Blu-Ray Review: ‘The Invisible Woman’ Is A Tale of Two Dickens


The Invisible Woman (Sony Pictures Home Entertainment)

Recently released on Blu-ray, The Invisible Woman (111 minutes, Rated R) centers on the life of Ellen Ternan (Felicity Jones), an 18-year-old woman who enters a love affair with a married Charles Dickens (Ralph Fiennes). Directed by Fiennes, the narrative is mainly told from Ternan’s point of view, as she starts off as a wide eyed teenager who’s smitten with the great author.

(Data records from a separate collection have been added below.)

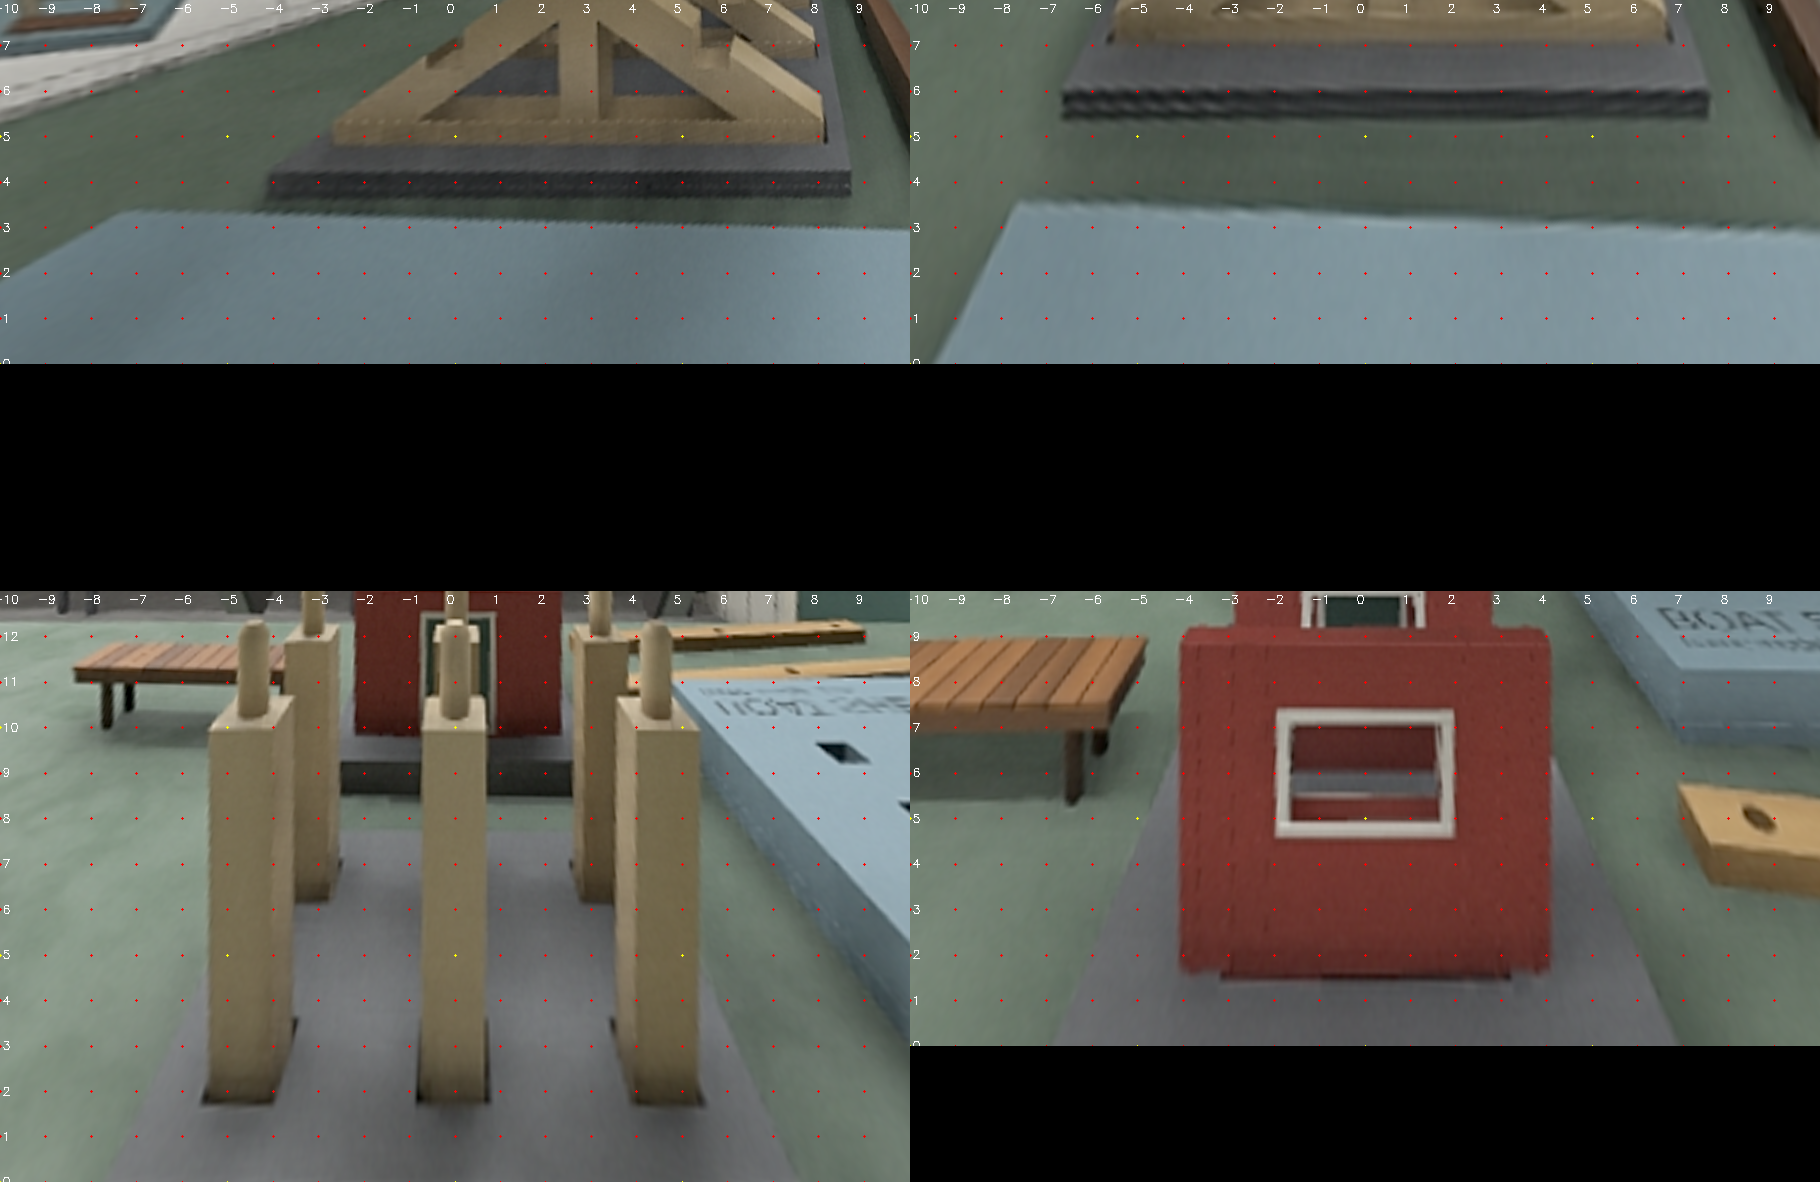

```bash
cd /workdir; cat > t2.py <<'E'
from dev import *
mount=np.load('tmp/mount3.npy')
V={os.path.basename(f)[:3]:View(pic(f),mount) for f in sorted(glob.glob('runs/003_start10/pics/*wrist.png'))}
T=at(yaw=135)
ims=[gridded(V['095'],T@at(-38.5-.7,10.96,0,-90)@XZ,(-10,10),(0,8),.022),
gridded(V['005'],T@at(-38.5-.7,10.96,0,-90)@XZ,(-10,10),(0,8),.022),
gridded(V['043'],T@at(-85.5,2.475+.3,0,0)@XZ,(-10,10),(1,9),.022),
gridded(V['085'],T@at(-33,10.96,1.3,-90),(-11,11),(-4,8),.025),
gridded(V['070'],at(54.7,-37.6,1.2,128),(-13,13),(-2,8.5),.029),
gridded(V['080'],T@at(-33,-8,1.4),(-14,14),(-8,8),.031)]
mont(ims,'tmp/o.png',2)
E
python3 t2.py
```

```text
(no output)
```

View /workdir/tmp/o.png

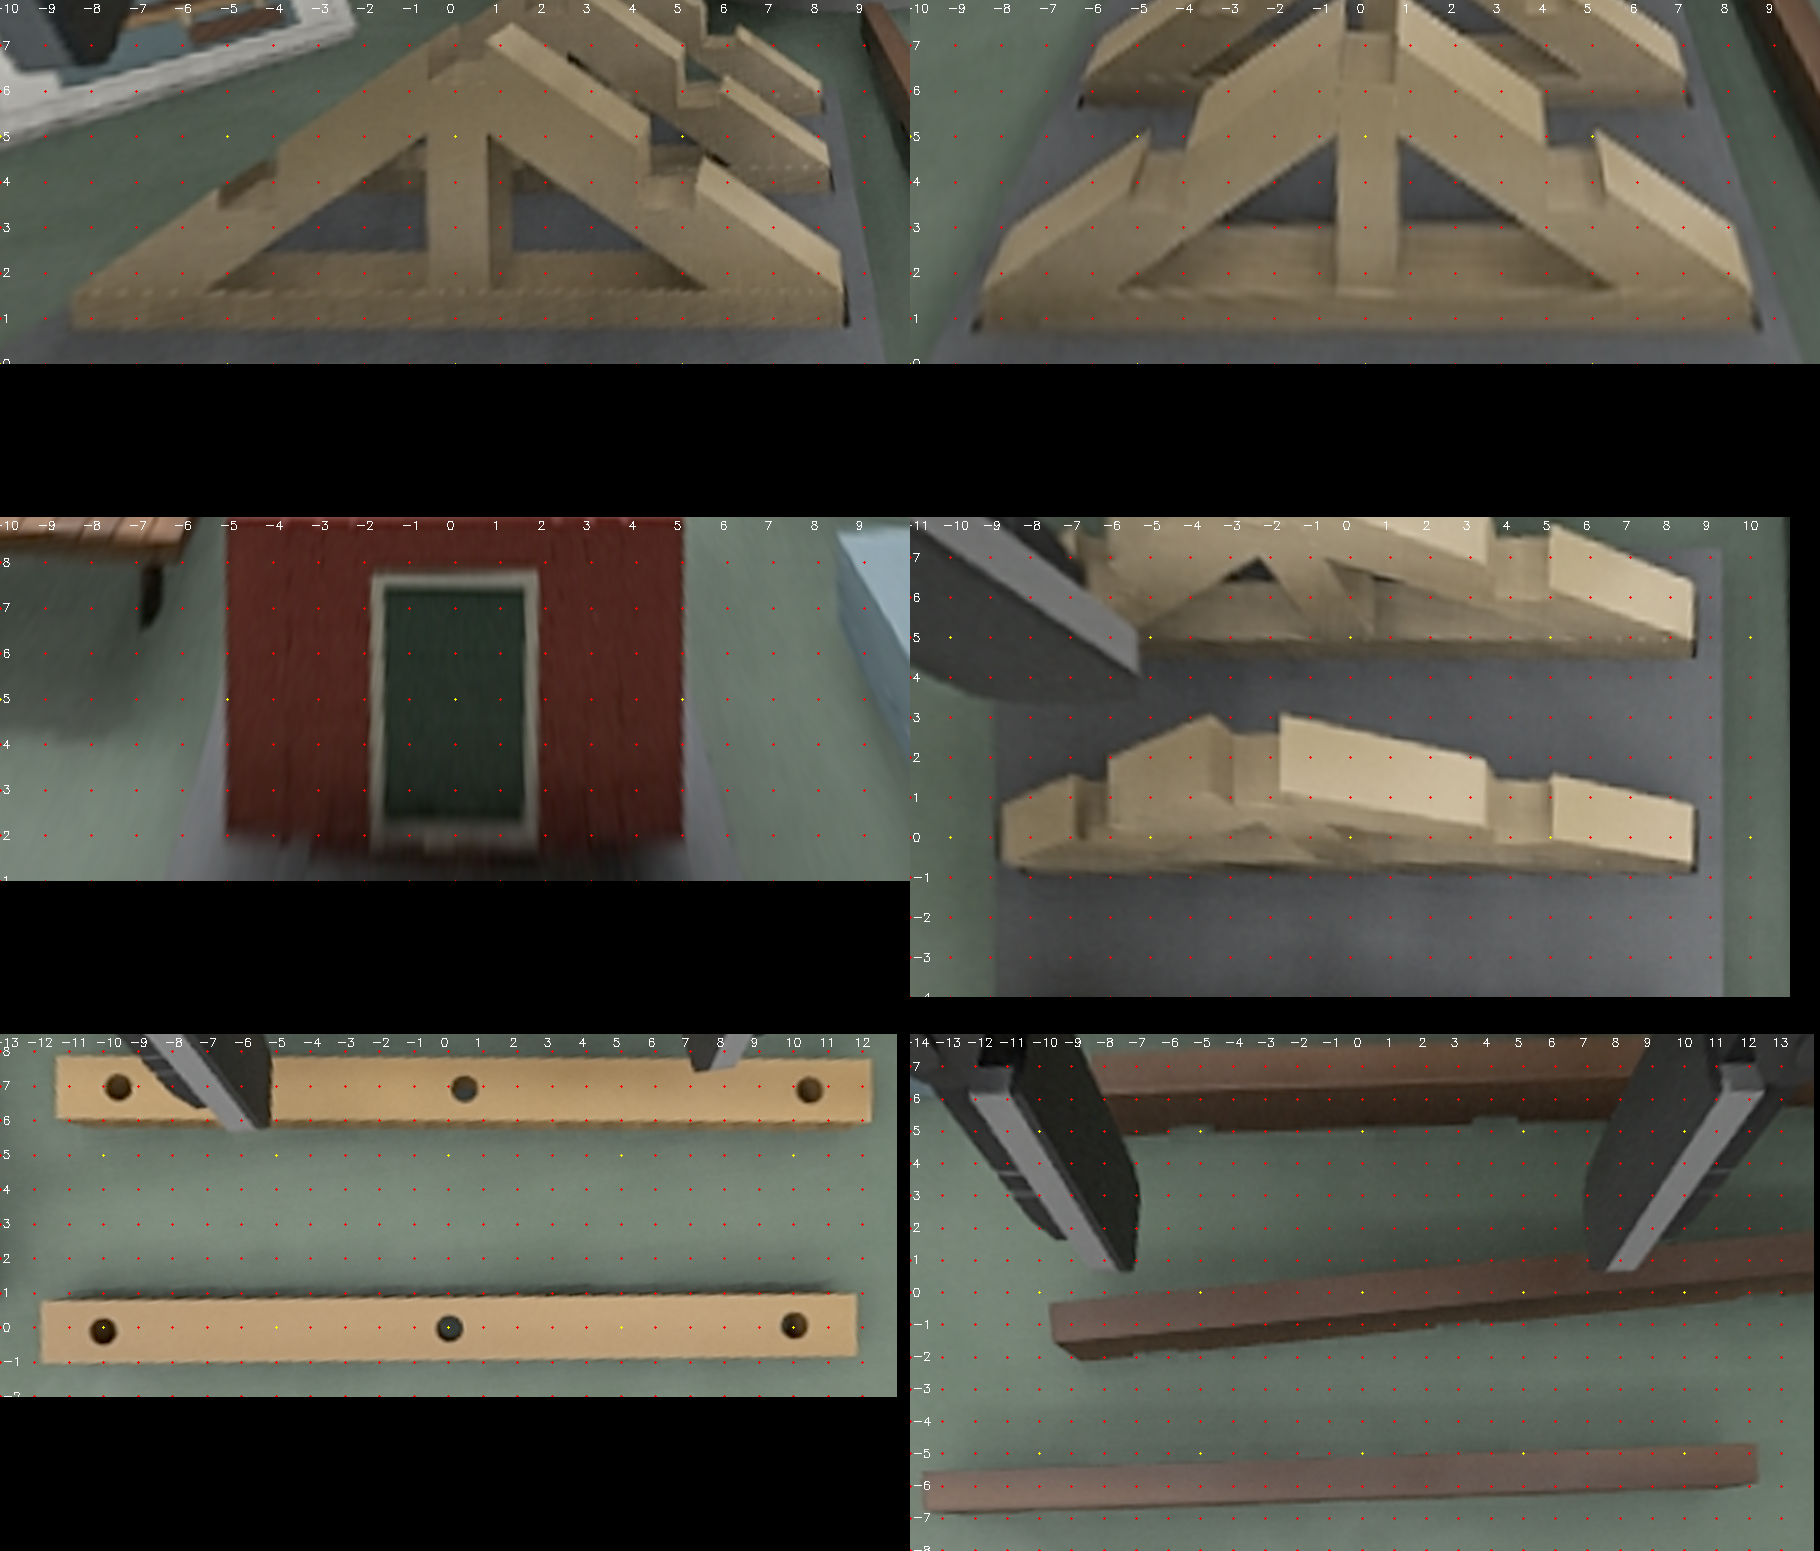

The film, based on , also deals with the woman’s new life after Dickens passing.  Ellen would later change her name to Nelly and live an altogether separate life as a married woman and schoolteacher. Felicity Jones does nuanced work as “the invisible woman,” an independent minded spirit who finds herself caught in Dickens’ formidable shadow, even after his passing. Kristin Scott Thomas, who previously worked with Fiennes in The English Patient, co-stars as Ternan’s mother.

Although the narrative delves into Charles Dickens’ own conflicts in keeping a happy home while also continuing his passionate romance with his muse, it’s Ternan’s own path towards acceptance which serves as the heart of the story. 

Special features on the Blu-ray include commentary from Fiennes and Jones, Red Carpet coverage at the Toronto Film Festival and an informative SAG Q&A featuring Fiennes and Jones.

The Invisible Woman (Sony Pictures Classics)
The Invisible Woman (Sony Pictures Classics)

Towards the end of the SAG interview, Fiennes elaborated on the theme of The Invisible Woman.

“What moved me to make the film was (it was about) a woman seeking closure with a relationship, with a past love affair, a past intimacy,” said Fiennes. “That moved me – the idea that someone is haunted by something in their past, in this case a love affair which they still have not had reconciliation with. I want the audience to witness what that journey is for Nelly and reflect on it. I think, most people in their life, whether it’s with a lover or a sibling or a parent or a child, if you lose that person, it affects you and it’s not easy to articulate closure with it. So that, for me, is what the film is about.”